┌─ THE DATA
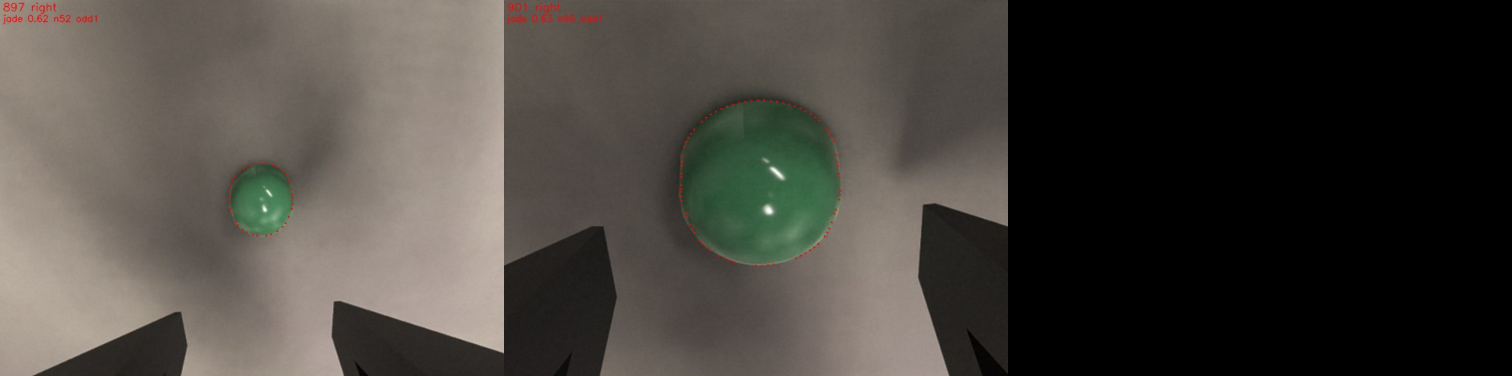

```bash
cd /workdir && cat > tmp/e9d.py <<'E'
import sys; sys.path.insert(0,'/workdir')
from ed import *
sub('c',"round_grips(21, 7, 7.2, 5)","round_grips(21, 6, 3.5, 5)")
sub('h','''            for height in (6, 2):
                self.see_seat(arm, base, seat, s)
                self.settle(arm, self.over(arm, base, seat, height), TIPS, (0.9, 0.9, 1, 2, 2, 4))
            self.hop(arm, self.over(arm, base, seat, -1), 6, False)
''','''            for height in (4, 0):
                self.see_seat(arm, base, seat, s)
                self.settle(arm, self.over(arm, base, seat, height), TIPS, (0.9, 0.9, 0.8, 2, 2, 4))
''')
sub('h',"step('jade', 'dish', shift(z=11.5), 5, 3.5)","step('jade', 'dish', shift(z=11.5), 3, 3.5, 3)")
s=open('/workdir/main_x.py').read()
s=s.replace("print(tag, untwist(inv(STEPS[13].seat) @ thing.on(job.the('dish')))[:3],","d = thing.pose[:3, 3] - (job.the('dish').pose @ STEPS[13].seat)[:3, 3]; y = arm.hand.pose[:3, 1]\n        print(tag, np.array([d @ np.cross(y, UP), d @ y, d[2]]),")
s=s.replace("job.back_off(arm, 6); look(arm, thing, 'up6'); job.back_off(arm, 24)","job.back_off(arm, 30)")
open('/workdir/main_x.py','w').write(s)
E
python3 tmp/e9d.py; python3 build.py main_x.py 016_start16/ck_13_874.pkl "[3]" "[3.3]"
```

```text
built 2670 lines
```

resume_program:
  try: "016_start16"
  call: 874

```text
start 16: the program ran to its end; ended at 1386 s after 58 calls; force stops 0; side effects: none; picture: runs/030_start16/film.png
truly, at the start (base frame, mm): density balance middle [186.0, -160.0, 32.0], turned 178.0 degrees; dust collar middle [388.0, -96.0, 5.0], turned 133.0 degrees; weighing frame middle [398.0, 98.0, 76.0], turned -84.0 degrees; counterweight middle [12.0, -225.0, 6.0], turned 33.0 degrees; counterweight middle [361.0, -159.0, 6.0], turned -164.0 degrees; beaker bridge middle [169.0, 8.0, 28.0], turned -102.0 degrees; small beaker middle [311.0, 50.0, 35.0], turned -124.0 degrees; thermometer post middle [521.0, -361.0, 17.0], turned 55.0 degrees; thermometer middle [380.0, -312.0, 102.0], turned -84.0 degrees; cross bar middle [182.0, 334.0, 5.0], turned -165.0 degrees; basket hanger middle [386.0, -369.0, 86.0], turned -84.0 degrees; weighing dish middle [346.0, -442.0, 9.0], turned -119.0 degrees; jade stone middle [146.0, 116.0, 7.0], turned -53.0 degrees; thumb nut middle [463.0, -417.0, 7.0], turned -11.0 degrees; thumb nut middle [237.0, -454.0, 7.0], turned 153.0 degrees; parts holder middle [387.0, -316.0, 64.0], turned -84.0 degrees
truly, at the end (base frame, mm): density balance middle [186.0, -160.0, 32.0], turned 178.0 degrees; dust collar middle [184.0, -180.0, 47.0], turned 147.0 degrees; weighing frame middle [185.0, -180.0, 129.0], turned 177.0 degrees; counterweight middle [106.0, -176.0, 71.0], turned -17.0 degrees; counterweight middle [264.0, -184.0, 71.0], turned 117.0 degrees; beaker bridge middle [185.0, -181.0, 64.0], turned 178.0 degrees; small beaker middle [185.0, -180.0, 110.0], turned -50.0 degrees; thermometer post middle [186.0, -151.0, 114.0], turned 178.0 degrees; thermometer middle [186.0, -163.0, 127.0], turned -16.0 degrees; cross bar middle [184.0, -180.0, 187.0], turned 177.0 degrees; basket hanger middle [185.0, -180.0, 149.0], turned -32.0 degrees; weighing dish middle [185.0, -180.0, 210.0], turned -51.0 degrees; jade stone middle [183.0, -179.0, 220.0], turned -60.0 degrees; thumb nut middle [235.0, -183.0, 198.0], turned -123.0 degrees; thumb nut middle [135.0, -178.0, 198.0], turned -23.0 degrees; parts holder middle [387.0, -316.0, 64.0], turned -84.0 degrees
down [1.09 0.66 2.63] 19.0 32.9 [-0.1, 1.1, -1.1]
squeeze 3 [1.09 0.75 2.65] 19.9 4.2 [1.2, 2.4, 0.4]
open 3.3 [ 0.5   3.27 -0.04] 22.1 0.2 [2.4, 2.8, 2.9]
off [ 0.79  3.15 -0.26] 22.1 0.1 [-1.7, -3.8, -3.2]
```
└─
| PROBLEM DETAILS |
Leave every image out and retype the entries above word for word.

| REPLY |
```bash
cd /workdir && cat > tmp/e9d.py <<'E'
import sys; sys.path.insert(0,'/workdir')
from ed import *
sub('c',"round_grips(21, 7, 7.2, 5)","round_grips(21, 6, 3.5, 5)")
sub('h','''            for height in (6, 2):
                self.see_seat(arm, base, seat, s)
                self.settle(arm, self.over(arm, base, seat, height), TIPS, (0.9, 0.9, 1, 2, 2, 4))
            self.hop(arm, self.over(arm, base, seat, -1), 6, False)
''','''            for height in (4, 0):
                self.see_seat(arm, base, seat, s)
                self.settle(arm, self.over(arm, base, seat, height), TIPS, (0.9, 0.9, 0.8, 2, 2, 4))
''')
sub('h',"step('jade', 'dish', shift(z=11.5), 5, 3.5)","step('jade', 'dish', shift(z=11.5), 3, 3.5, 3)")
s=open('/workdir/main_x.py').read()
s=s.replace("print(tag, untwist(inv(STEPS[13].seat) @ thing.on(job.the('dish')))[:3],","d = thing.pose[:3, 3] - (job.the('dish').pose @ STEPS[13].seat)[:3, 3]; y = arm.hand.pose[:3, 1]\n        print(tag, np.array([d @ np.cross(y, UP), d @ y, d[2]]),")
s=s.replace("job.back_off(arm, 6); look(arm, thing, 'up6'); job.back_off(arm, 24)","job.back_off(arm, 30)")
open('/workdir/main_x.py','w').write(s)
E
python3 tmp/e9d.py; python3 build.py main_x.py 016_start16/ck_13_874.pkl "[3]" "[3.3]"
```

```text
built 2670 lines
```

resume_program:
  try: "016_start16"
  call: 874

```text
start 16: the program ran to its end; ended at 1386 s after 58 calls; force stops 0; side effects: none; picture: runs/030_start16/film.png
truly, at the start (base frame, mm): density balance middle [186.0, -160.0, 32.0], turned 178.0 degrees; dust collar middle [388.0, -96.0, 5.0], turned 133.0 degrees; weighing frame middle [398.0, 98.0, 76.0], turned -84.0 degrees; counterweight middle [12.0, -225.0, 6.0], turned 33.0 degrees; counterweight middle [361.0, -159.0, 6.0], turned -164.0 degrees; beaker bridge middle [169.0, 8.0, 28.0], turned -102.0 degrees; small beaker middle [311.0, 50.0, 35.0], turned -124.0 degrees; thermometer post middle [521.0, -361.0, 17.0], turned 55.0 degrees; thermometer middle [380.0, -312.0, 102.0], turned -84.0 degrees; cross bar middle [182.0, 334.0, 5.0], turned -165.0 degrees; basket hanger middle [386.0, -369.0, 86.0], turned -84.0 degrees; weighing dish middle [346.0, -442.0, 9.0], turned -119.0 degrees; jade stone middle [146.0, 116.0, 7.0], turned -53.0 degrees; thumb nut middle [463.0, -417.0, 7.0], turned -11.0 degrees; thumb nut middle [237.0, -454.0, 7.0], turned 153.0 degrees; parts holder middle [387.0, -316.0, 64.0], turned -84.0 degrees
truly, at the end (base frame, mm): density balance middle [186.0, -160.0, 32.0], turned 178.0 degrees; dust collar middle [184.0, -180.0, 47.0], turned 147.0 degrees; weighing frame middle [185.0, -180.0, 129.0], turned 177.0 degrees; counterweight middle [106.0, -176.0, 71.0], turned -17.0 degrees; counterweight middle [264.0, -184.0, 71.0], turned 117.0 degrees; beaker bridge middle [185.0, -181.0, 64.0], turned 178.0 degrees; small beaker middle [185.0, -180.0, 110.0], turned -50.0 degrees; thermometer post middle [186.0, -151.0, 114.0], turned 178.0 degrees; thermometer middle [186.0, -163.0, 127.0], turned -16.0 degrees; cross bar middle [184.0, -180.0, 187.0], turned 177.0 degrees; basket hanger middle [185.0, -180.0, 149.0], turned -32.0 degrees; weighing dish middle [185.0, -180.0, 210.0], turned -51.0 degrees; jade stone middle [183.0, -179.0, 220.0], turned -60.0 degrees; thumb nut middle [235.0, -183.0, 198.0], turned -123.0 degrees; thumb nut middle [135.0, -178.0, 198.0], turned -23.0 degrees; parts holder middle [387.0, -316.0, 64.0], turned -84.0 degrees
down [1.09 0.66 2.63] 19.0 32.9 [-0.1, 1.1, -1.1]
squeeze 3 [1.09 0.75 2.65] 19.9 4.2 [1.2, 2.4, 0.4]
open 3.3 [ 0.5   3.27 -0.04] 22.1 0.2 [2.4, 2.8, 2.9]
off [ 0.79  3.15 -0.26] 22.1 0.1 [-1.7, -3.8, -3.2]
```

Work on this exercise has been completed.